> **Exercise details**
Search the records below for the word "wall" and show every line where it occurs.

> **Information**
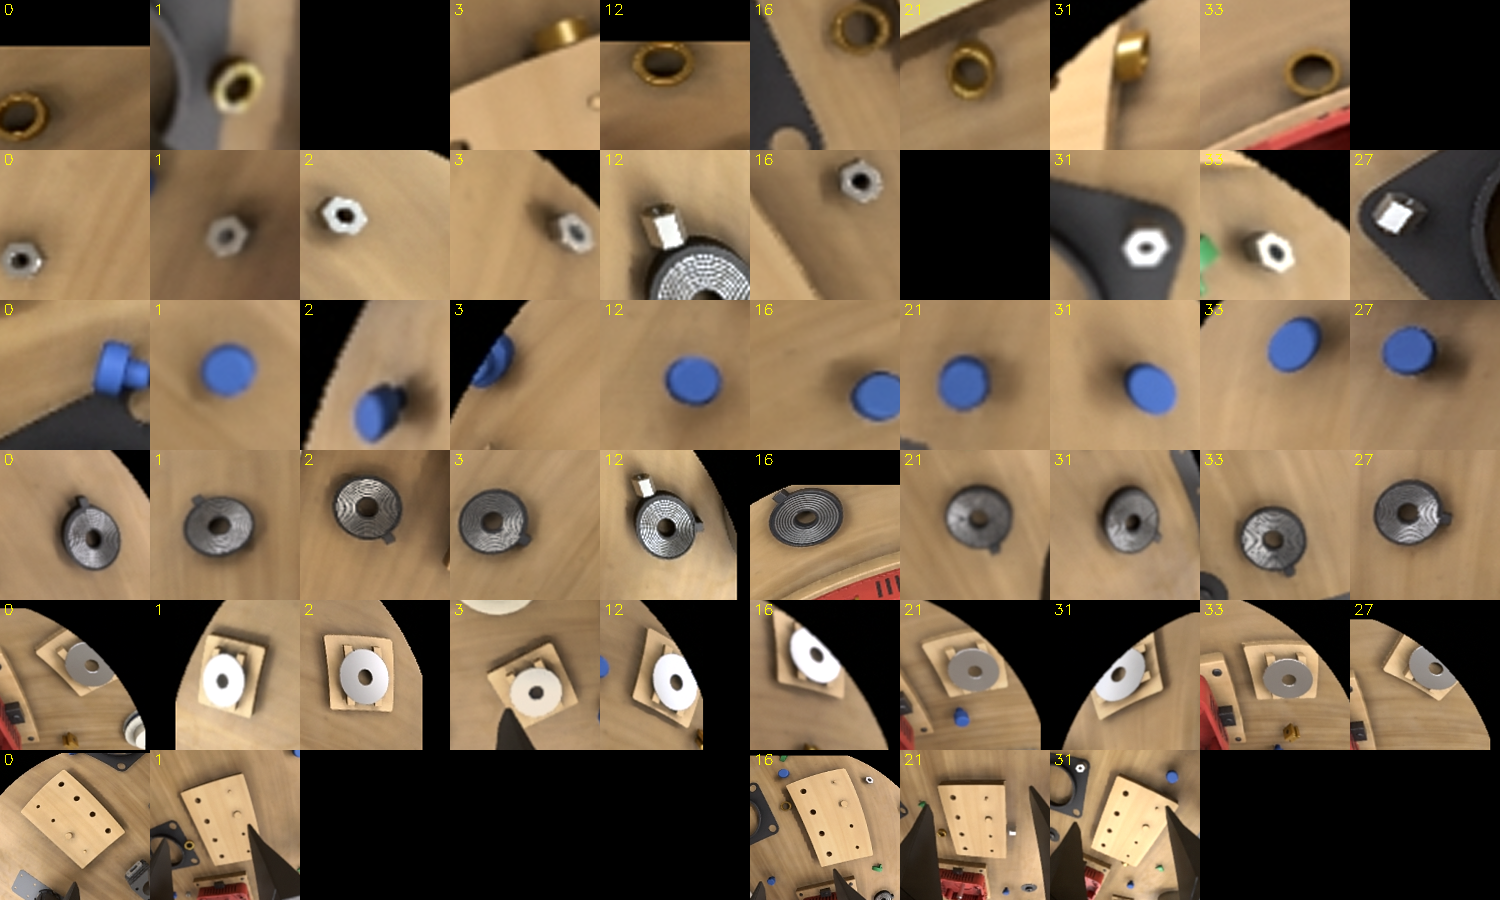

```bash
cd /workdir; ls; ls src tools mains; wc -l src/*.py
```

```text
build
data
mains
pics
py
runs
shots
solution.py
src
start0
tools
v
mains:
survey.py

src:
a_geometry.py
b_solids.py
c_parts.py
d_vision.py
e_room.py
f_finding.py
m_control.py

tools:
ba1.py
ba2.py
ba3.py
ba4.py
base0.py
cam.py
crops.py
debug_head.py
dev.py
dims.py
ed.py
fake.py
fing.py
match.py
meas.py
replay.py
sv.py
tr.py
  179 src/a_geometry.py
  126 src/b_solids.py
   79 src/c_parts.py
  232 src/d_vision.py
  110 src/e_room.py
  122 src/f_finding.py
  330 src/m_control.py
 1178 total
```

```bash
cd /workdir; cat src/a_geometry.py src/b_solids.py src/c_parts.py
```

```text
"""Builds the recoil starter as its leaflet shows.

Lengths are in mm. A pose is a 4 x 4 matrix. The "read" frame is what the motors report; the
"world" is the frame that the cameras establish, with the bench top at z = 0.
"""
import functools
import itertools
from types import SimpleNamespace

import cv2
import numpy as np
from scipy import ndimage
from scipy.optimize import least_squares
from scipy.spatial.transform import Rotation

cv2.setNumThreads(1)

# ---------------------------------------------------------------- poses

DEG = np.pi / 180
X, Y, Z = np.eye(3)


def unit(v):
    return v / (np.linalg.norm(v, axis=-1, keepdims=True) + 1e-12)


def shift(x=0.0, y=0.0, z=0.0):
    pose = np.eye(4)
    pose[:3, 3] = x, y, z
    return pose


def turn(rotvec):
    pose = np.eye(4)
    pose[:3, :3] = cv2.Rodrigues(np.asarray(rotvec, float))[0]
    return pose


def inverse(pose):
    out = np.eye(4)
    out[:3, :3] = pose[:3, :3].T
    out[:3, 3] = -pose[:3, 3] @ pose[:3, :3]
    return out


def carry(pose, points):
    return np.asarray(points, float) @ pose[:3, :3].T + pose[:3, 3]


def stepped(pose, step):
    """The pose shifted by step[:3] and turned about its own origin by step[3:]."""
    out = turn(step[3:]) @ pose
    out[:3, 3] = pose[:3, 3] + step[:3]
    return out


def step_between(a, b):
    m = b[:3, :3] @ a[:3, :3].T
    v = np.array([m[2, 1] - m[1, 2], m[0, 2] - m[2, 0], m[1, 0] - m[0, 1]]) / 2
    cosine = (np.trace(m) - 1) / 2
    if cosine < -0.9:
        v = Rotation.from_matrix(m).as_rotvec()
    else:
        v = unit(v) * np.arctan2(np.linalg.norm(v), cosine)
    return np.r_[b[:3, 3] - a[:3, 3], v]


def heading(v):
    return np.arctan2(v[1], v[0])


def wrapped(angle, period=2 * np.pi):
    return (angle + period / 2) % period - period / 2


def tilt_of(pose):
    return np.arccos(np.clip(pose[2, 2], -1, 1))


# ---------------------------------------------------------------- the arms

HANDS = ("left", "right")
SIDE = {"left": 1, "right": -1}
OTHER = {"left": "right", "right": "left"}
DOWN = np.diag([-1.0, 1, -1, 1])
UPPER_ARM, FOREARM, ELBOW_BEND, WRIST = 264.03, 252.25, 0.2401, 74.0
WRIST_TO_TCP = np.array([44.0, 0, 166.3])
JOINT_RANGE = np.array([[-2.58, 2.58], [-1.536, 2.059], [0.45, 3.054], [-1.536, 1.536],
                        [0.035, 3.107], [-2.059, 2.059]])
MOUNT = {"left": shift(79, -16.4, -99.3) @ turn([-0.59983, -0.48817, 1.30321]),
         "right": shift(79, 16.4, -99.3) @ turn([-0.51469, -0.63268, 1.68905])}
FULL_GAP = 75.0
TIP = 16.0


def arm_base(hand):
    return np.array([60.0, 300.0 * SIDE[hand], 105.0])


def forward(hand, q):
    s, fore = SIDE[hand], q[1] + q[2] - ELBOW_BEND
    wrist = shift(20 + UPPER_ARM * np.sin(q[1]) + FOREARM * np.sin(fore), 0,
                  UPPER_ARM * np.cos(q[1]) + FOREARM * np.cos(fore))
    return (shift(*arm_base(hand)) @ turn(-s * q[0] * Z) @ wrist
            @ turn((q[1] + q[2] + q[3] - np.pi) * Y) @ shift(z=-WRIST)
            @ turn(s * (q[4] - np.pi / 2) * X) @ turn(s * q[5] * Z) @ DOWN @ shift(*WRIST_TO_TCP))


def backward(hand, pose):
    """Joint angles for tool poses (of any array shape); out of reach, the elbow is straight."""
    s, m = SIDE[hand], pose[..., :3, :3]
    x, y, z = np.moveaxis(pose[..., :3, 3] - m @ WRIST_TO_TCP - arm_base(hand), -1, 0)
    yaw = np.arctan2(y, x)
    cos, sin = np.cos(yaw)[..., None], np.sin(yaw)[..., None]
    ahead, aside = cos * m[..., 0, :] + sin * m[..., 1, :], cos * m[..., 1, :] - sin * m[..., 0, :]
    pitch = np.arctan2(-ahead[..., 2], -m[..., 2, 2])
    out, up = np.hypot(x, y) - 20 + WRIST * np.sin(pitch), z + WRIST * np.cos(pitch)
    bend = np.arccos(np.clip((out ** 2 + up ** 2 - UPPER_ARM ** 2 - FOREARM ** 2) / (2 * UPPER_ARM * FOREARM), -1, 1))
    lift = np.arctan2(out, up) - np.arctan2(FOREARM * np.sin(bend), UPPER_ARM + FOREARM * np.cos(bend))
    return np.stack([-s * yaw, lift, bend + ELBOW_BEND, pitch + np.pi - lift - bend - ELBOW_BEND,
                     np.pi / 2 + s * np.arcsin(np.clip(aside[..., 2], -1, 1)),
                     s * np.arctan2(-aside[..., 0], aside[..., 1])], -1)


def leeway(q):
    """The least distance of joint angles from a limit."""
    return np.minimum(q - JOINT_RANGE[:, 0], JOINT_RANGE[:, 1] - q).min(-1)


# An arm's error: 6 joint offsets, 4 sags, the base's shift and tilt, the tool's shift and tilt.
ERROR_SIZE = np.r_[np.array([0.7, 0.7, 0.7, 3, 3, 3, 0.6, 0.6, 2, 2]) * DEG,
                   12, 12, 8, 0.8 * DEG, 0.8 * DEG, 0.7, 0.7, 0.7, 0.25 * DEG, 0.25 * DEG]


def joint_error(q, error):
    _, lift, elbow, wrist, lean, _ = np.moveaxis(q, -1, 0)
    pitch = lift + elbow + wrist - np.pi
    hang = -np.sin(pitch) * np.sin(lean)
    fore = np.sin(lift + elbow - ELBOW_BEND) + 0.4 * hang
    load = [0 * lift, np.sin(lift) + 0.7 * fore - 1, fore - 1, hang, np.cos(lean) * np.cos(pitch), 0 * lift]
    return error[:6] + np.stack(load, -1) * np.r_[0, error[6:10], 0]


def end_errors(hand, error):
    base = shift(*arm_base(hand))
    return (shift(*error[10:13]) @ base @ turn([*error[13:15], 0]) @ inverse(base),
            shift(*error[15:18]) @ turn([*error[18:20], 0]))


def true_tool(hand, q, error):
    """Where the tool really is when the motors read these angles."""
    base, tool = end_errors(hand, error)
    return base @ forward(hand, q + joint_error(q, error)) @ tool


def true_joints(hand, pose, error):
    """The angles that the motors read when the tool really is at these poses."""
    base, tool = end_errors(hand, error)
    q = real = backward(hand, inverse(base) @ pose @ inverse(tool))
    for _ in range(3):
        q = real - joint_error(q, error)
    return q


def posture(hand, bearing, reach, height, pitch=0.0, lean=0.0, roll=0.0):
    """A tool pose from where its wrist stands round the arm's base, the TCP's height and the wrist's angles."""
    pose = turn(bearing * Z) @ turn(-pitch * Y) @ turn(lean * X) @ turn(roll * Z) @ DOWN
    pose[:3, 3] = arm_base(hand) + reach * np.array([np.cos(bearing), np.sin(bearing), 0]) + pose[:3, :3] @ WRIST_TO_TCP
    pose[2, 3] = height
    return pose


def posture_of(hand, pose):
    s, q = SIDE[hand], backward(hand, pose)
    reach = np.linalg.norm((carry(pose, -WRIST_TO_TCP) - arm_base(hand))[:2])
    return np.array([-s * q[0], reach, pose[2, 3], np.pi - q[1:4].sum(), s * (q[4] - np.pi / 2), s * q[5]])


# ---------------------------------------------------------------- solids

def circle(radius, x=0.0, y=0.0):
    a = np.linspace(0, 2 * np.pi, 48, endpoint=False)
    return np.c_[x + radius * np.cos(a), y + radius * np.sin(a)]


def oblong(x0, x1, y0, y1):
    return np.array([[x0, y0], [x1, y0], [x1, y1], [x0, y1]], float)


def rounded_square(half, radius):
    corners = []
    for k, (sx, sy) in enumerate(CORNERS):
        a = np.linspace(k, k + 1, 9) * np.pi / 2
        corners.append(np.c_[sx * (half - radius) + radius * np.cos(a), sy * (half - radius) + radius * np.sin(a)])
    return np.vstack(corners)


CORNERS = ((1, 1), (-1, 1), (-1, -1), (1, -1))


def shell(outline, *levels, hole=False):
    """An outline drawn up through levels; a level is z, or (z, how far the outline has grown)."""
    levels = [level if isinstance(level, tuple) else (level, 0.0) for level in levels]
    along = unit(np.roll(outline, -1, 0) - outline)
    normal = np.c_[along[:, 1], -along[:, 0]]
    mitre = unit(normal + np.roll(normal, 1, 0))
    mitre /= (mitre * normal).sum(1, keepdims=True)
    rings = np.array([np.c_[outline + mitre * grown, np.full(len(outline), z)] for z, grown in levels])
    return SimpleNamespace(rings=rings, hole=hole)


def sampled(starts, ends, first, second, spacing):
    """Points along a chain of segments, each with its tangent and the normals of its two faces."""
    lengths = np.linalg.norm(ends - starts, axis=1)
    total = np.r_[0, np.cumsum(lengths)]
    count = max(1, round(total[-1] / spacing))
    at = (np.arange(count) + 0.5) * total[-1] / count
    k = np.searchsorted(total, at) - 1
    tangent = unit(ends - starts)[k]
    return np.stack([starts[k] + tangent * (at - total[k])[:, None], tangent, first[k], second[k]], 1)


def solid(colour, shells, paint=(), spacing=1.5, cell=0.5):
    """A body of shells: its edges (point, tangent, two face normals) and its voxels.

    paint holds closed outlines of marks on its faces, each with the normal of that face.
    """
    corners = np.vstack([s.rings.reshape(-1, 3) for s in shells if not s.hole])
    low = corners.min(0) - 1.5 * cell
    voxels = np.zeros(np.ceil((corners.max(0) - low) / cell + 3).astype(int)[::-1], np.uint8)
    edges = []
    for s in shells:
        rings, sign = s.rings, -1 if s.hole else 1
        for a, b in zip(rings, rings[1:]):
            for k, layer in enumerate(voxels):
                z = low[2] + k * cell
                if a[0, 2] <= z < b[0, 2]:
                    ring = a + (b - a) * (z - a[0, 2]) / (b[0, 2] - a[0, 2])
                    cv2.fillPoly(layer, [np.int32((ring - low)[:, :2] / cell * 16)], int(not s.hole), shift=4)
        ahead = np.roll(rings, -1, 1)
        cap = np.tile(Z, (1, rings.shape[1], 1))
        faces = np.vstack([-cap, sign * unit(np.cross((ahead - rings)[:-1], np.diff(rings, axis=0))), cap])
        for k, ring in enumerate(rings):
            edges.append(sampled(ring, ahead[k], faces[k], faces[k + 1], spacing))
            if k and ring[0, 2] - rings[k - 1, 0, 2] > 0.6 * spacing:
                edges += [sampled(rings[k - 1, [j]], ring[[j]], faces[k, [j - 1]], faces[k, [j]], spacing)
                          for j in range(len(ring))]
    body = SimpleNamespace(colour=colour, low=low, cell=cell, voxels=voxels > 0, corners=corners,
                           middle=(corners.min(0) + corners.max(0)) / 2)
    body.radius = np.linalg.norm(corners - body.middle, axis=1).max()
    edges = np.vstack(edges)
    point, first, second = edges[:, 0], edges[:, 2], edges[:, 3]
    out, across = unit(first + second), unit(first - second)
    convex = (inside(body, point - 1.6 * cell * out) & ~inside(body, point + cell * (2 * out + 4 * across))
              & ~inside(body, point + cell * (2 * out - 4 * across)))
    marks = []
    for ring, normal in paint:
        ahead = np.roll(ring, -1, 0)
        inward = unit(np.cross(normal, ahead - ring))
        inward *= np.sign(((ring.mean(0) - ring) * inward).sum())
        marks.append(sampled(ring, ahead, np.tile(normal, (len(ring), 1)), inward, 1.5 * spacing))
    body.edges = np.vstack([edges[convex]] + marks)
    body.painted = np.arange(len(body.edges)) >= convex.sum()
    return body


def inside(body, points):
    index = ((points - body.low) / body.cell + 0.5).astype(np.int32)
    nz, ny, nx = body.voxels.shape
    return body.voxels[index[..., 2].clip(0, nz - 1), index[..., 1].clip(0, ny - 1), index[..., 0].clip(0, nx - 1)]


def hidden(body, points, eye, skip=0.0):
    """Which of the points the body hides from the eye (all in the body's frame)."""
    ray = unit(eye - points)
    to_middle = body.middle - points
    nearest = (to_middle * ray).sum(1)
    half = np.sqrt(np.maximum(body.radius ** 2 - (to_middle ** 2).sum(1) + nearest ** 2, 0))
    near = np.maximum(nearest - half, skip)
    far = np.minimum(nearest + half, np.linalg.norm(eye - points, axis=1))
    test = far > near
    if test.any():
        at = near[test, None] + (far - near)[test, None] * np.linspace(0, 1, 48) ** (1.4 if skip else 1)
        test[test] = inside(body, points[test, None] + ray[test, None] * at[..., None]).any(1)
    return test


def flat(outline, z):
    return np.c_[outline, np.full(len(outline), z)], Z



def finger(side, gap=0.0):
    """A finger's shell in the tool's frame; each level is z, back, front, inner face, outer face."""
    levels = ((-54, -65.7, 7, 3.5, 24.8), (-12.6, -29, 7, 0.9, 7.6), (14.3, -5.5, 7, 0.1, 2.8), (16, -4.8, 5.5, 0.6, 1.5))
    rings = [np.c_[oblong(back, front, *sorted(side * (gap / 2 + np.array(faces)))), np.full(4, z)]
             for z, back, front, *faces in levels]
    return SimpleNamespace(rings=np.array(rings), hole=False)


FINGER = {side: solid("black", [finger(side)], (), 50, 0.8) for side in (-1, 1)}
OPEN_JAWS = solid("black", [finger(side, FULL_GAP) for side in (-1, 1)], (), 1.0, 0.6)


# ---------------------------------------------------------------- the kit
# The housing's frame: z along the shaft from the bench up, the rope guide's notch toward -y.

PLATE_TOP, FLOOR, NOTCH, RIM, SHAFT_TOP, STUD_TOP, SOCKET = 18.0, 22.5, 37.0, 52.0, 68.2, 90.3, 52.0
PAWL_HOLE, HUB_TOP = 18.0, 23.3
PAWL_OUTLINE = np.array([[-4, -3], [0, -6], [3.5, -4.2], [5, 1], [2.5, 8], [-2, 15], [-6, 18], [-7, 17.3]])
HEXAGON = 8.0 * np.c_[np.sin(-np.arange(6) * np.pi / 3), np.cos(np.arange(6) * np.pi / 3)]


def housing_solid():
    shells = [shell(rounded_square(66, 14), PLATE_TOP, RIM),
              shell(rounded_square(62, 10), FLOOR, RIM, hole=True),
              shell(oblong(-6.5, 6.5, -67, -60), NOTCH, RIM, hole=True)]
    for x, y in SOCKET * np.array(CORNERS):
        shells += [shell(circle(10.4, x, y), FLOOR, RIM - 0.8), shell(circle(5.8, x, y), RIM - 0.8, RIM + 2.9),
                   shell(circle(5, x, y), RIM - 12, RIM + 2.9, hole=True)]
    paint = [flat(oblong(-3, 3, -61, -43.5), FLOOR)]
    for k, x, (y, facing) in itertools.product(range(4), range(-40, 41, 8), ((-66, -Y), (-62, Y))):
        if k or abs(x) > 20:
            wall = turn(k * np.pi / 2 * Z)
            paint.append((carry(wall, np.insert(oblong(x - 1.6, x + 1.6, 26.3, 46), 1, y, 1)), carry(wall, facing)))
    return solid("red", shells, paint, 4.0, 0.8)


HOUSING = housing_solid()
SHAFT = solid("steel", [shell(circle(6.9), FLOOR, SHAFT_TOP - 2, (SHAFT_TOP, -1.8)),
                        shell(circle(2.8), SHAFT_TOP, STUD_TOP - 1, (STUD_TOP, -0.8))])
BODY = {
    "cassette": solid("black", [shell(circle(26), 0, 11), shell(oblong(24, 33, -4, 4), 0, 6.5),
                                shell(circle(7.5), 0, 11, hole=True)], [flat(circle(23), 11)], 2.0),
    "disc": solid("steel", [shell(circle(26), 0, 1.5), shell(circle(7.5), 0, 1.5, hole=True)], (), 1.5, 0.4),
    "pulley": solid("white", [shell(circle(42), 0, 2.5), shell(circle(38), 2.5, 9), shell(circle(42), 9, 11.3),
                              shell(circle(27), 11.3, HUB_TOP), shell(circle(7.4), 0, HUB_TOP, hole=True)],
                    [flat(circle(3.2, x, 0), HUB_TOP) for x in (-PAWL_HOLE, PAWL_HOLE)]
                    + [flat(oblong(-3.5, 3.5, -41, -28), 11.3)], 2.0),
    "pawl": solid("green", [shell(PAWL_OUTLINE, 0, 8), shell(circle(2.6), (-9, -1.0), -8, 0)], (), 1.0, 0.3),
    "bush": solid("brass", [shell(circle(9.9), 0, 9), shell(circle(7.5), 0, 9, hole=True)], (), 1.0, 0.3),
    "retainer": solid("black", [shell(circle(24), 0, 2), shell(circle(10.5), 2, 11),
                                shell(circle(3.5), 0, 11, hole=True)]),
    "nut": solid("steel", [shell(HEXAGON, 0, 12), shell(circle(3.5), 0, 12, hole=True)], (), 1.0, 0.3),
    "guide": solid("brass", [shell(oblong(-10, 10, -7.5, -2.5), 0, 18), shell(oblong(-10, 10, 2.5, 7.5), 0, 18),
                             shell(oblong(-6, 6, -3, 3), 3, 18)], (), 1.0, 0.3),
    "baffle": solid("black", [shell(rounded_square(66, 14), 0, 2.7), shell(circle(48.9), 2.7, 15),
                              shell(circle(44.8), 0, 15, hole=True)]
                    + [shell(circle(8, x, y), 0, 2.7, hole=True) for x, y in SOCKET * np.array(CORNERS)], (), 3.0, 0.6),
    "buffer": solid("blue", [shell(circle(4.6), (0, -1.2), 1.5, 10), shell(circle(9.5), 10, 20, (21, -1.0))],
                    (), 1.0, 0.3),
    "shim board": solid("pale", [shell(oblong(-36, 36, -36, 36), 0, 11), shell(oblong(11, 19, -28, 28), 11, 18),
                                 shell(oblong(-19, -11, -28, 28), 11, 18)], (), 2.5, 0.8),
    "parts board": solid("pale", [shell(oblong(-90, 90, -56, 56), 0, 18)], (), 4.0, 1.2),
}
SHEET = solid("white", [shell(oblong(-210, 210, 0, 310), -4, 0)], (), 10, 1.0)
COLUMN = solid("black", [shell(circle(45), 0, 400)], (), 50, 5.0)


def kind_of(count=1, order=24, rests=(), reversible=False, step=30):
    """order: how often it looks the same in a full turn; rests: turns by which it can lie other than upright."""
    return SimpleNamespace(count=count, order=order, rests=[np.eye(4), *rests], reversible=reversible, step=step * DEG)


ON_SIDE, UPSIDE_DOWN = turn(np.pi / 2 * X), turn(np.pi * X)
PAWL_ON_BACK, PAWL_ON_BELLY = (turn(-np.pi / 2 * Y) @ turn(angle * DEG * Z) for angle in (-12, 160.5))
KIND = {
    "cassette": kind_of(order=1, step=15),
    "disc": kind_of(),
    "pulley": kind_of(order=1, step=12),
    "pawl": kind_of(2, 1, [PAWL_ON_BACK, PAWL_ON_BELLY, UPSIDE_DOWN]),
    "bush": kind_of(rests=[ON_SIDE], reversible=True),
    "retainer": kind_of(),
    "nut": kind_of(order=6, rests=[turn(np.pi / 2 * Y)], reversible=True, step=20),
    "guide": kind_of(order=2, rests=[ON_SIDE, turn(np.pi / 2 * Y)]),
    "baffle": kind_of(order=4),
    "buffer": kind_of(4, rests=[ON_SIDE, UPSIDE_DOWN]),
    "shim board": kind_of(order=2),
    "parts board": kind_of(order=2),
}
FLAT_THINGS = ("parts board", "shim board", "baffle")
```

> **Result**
            wall = turn(k * np.pi / 2 * Z)
            paint.append((carry(wall, np.insert(oblong(x - 1.6, x + 1.6, 26.3, 46), 1, y, 1)), carry(wall, facing)))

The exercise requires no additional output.